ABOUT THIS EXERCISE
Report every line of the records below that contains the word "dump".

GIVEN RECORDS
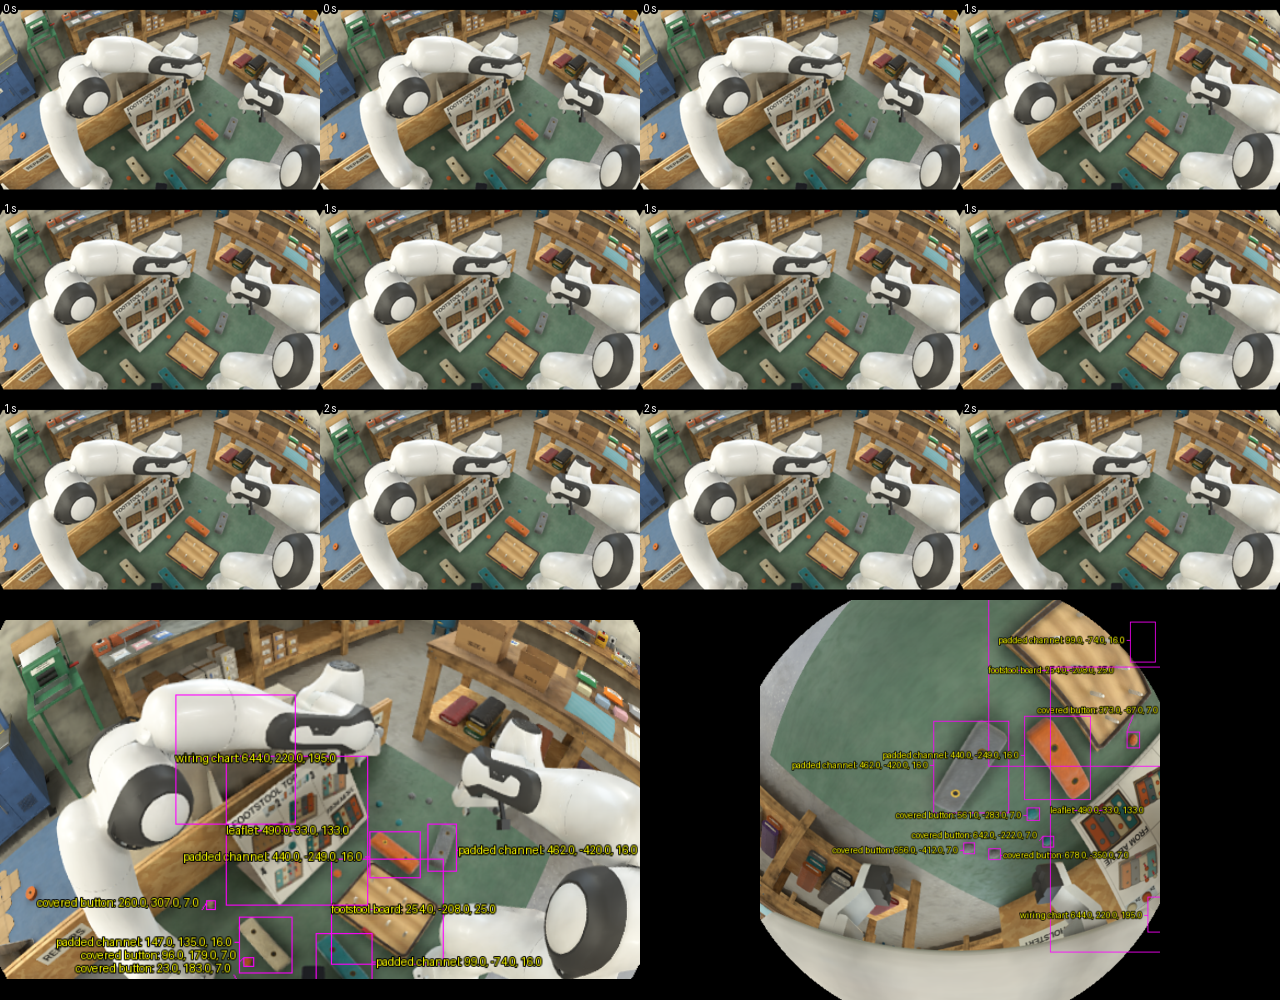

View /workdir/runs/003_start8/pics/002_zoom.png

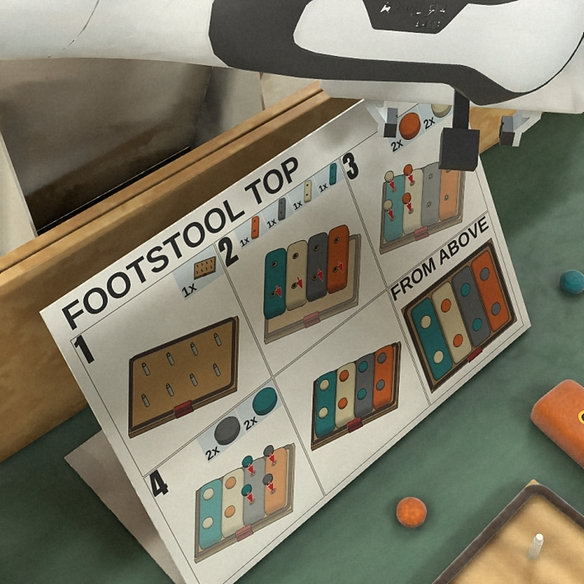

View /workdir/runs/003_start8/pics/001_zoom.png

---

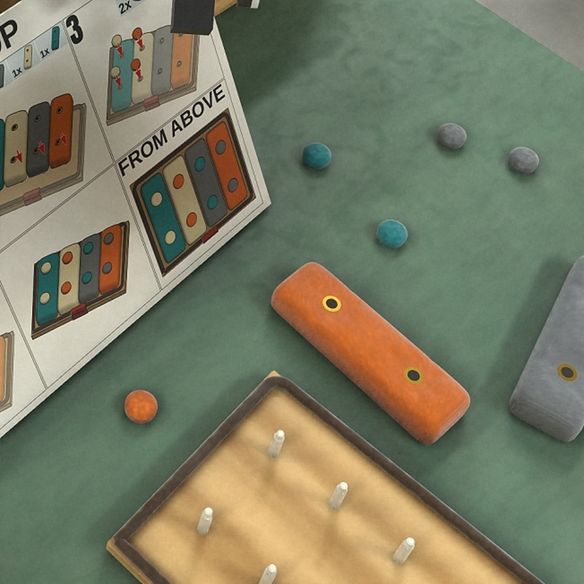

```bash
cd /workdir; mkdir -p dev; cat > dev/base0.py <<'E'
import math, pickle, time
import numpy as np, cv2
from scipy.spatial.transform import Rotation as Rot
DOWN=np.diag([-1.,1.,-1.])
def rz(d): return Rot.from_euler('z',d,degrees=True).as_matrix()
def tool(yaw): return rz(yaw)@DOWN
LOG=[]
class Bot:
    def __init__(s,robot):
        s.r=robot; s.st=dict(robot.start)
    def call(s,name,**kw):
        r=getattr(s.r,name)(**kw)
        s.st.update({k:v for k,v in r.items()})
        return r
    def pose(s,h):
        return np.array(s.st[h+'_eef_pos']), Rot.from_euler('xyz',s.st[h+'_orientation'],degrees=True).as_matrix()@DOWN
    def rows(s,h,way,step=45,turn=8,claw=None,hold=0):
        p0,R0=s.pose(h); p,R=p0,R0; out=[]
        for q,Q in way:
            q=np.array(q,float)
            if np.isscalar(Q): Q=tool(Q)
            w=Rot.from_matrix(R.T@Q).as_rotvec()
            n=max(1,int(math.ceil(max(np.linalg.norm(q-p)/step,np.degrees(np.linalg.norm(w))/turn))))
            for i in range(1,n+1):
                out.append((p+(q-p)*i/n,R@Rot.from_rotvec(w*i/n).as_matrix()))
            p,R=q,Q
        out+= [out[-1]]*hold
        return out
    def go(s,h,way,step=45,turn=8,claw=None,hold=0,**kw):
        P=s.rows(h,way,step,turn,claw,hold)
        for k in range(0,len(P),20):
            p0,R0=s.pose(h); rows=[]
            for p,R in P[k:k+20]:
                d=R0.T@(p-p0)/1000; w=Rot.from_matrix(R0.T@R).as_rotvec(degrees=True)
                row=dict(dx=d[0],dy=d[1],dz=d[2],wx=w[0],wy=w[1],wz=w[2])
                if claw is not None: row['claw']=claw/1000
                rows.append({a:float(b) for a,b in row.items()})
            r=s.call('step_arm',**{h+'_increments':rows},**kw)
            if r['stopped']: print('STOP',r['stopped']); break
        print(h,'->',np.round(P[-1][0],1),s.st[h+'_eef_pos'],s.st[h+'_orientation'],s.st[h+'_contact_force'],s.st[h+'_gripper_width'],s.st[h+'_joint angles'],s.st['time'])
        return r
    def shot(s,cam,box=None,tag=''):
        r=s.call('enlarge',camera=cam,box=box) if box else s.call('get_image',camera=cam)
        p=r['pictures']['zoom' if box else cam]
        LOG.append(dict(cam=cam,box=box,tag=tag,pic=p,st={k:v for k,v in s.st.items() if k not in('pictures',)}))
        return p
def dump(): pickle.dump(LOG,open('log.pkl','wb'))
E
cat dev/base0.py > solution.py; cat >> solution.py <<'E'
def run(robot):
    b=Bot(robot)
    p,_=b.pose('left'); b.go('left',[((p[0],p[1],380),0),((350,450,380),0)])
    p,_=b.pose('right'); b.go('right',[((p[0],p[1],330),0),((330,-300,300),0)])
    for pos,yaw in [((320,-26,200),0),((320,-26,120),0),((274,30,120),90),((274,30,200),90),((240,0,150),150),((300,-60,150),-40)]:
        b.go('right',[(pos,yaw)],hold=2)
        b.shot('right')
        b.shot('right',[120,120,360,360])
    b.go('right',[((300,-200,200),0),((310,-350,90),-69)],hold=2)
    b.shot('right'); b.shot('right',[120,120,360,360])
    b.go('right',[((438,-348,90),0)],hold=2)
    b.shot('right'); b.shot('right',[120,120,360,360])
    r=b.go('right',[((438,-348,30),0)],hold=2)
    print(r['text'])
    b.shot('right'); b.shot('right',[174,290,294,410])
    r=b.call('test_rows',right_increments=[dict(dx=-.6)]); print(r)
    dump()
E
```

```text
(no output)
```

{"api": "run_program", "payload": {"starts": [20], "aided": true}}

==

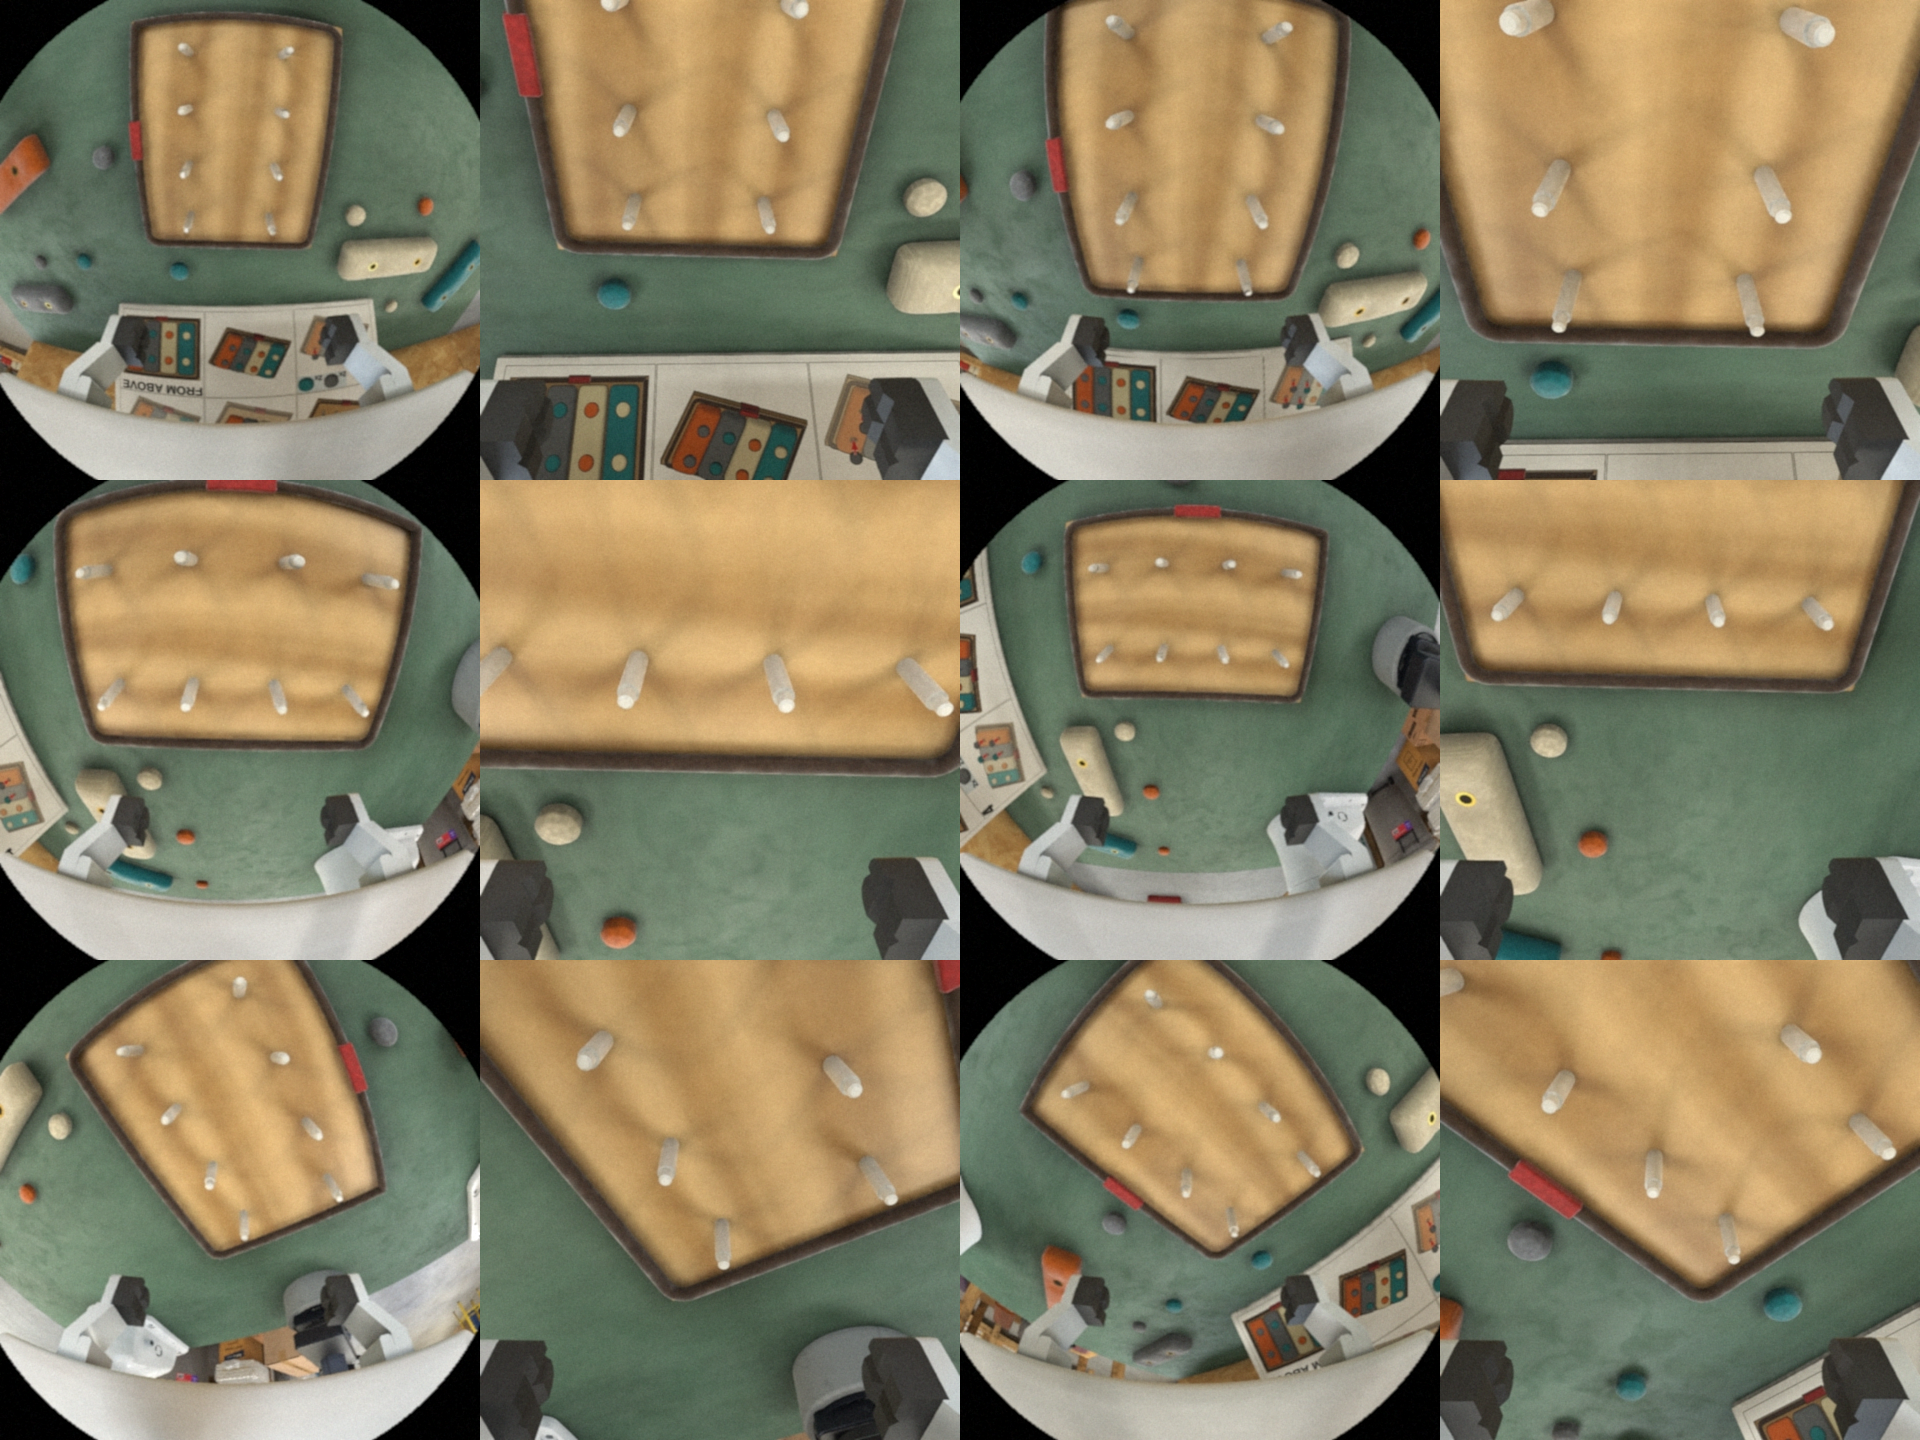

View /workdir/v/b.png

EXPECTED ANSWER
def dump(): pickle.dump(LOG,open('log.pkl','wb'))
    dump()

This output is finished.